Тогда эта дружба была сенсацией, театральной злобой дня, модным скандалом. До сих пор еще не продумано, каким образом любимейшая актриса широчайших прогрессивных слоев общества сдружилась с представителями изысканнейшего и оторвавшегося от жизни литературного салона. Я напомню два аналогичных факта. Первая книга реалиста Бунина ‘Листопад’ за два, кажется, года перед этим вышла одновременно и в ‘Знании’ и у декадентов в ‘Скорпионе’. Знаньевец Леонид Андреев не только был соблазнен Георгием Чулковым в секту ‘мистических анархистов’, но и всем своим творчеством стал на грани символизма. Дело в том, что в 1905 году символизм, выросший из декадентства, порожденного новой промышленной буржуазией, перестал уже быть салонным явлением и наряду со своим процветанием в салонах (и загниванием там) стал достоянием широкого демократического общества, иногда в упрощенном виде, иногда безо всякого снижения. Типичным явлением второго ряда был журнал ‘Адская почта’ З. Гржебина, где рисовали художники ‘Мира искусств’ и печатал религиозно-революционные стихи сам глава символистов Вяч. Иванов. Отход демократического общества от знаньевского реализма диктовался стремлением найти синтетические образы для событий, потрясавших тогда Россию.

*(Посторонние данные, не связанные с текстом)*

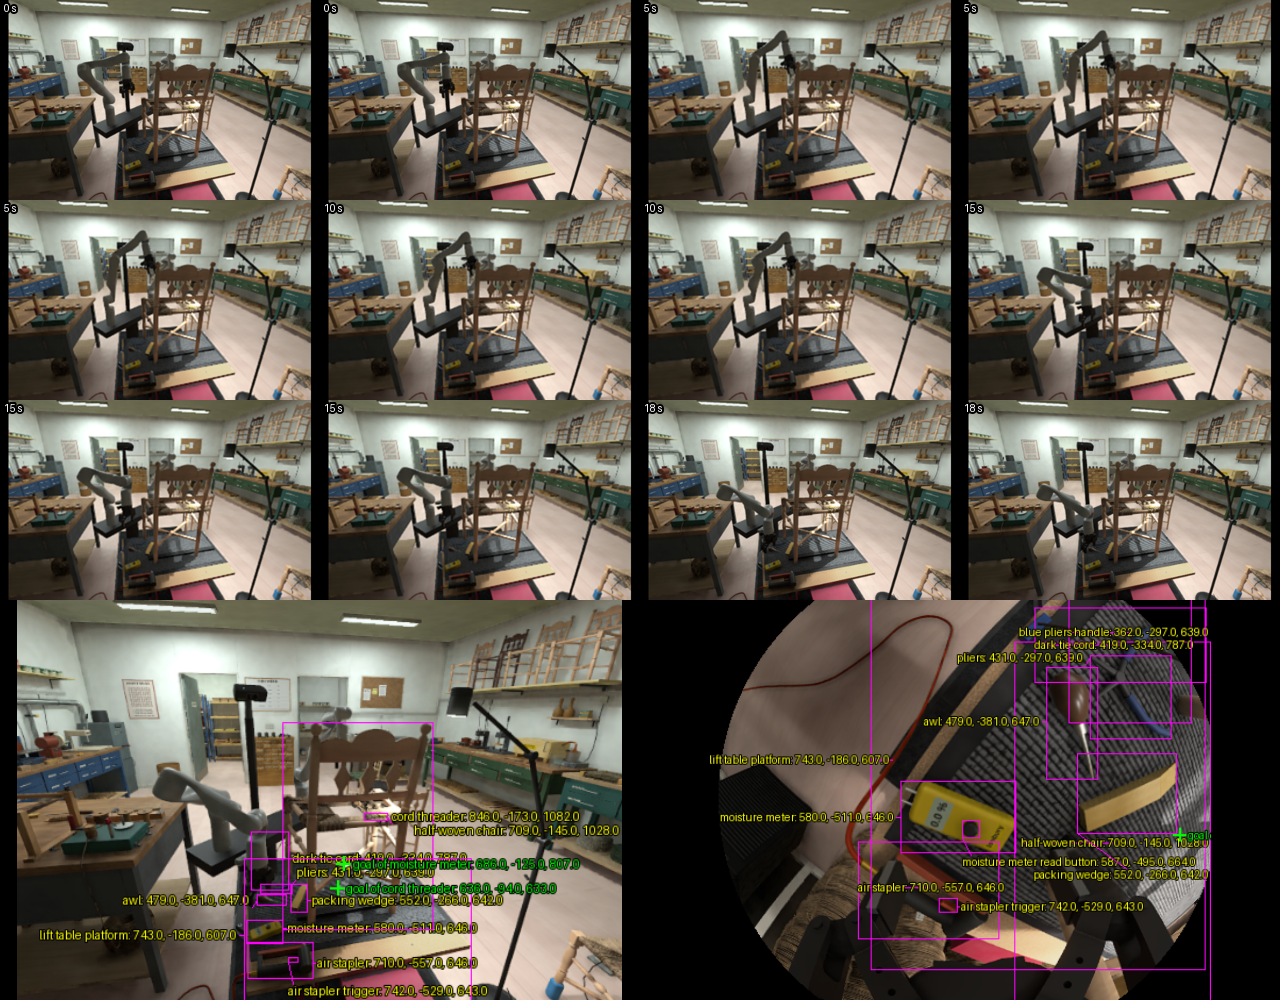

Портреты Трепова и Коковцева под пером Кустодиева, или Дурново под пером Гржебина, были уже не портретами физических лиц, а символами враждебных революции сил. Разгром революции и эпоха реакции отбросили символизм как школу от живой общественности в туман мистики. Но в 1906 году, когда Вера Федоровна пошла на сближение с символистами, символизм еще был передовым общественно-художественным явлением, и как таковому Вера Федоровна подала ему руку. И в этом оказалось ее огромное чутье к общественной жизни.
Помню: пальмы, цветы, эстрада, уютно и торжественно, в зале то настороженно-приподнятое настроение, в котором так хорошо звучат стихи. Молодой Мейерхольд суетится, встречая гостей. Каменно улыбающийся Блок, покачивающийся на носках и рассыпающий замысловатые комплименты и афоризмы Вяч. Иванов, дендирующий Кудмин, нахохлившийся Ремизов, неразлучная в том году пара — художники Сапунов и Судейкин, томный Сомов и остроумный Бакст, ‘маленькие актрисы’ (сказанное позже слово Куэмина), т.-е. Волохова, Мунт, Веригина, спокойными умными глазами наблюдающий все Бравич и бледная, напряженная, с летящими навстречу глазами Вера Федоровна. Она — вся слух и сочувствие, когда читает Блок, она испуганно недоумевает, когда нараспев скандирует Вяч. Иванов, она принужденно улыбается ‘милым фривольностям’, которые поет Кузмин. Она ждет, ищет, спрашивает. Для нее решается что-то важное. Она позвала в свой театр поэтов и художников, тоже взволнованных идеей нового театра. В журнальных и газетных статьях и заметках сообщалось, как о вещах совершенно реальных, о театральных опытах ‘на башне’ у Вяч. Иванова, о театре ‘Факелы’ Георгия Чулкова, о ‘соборном действе’, о ‘соборном индивидуализме’ (Модест Гофман) и т. д. От кого же было и ждать встречной помощи в деле создания нового театра, как не от символистов? И действительно, символисты серьезно мечтали о театре. Уже немало пьес было написано ими. Уже существовали трагедии Вяч. Иванова и Сологуба, эротические мистерии Кузмина, был уже написан ‘Балаганчик’ Блока. Театр символистов требует специального исследования. Здесь я могу указать только схему его неудачи: выросший в отрыве от жизни, нимало не думавший о передаче своего мастерства потянувшейся к символизму демократии, он после разгрома демократии сгнил в своих собственных соках. Вера Федоровна делала ставку на символистов в момент их успеха, уже таившего начало гибели. Цитирую по книге Н. Волкова о театре Блока передачу ощущений Блока: ‘Блок видел, как ‘обреченные смертью’ направляли бинокли, и, освещенные со сцены, эти бинокли были, как рубиновые глаза’. К отчаянью своему, я не могу вспомнить ни слова из нескольких беглых бесед моих того времени с Верой Федоровной, но ее чувство тревоги и жадности взять что-то от символистов я помню остро. И весь ее облик в те дни был трагичен. Смятенная психическая красота, которую давало ее лицо со сцены, обнажала в натуре сожженное гримом и болезнями серое лицо с вопрошающими и ждущими врубелевскими глазами.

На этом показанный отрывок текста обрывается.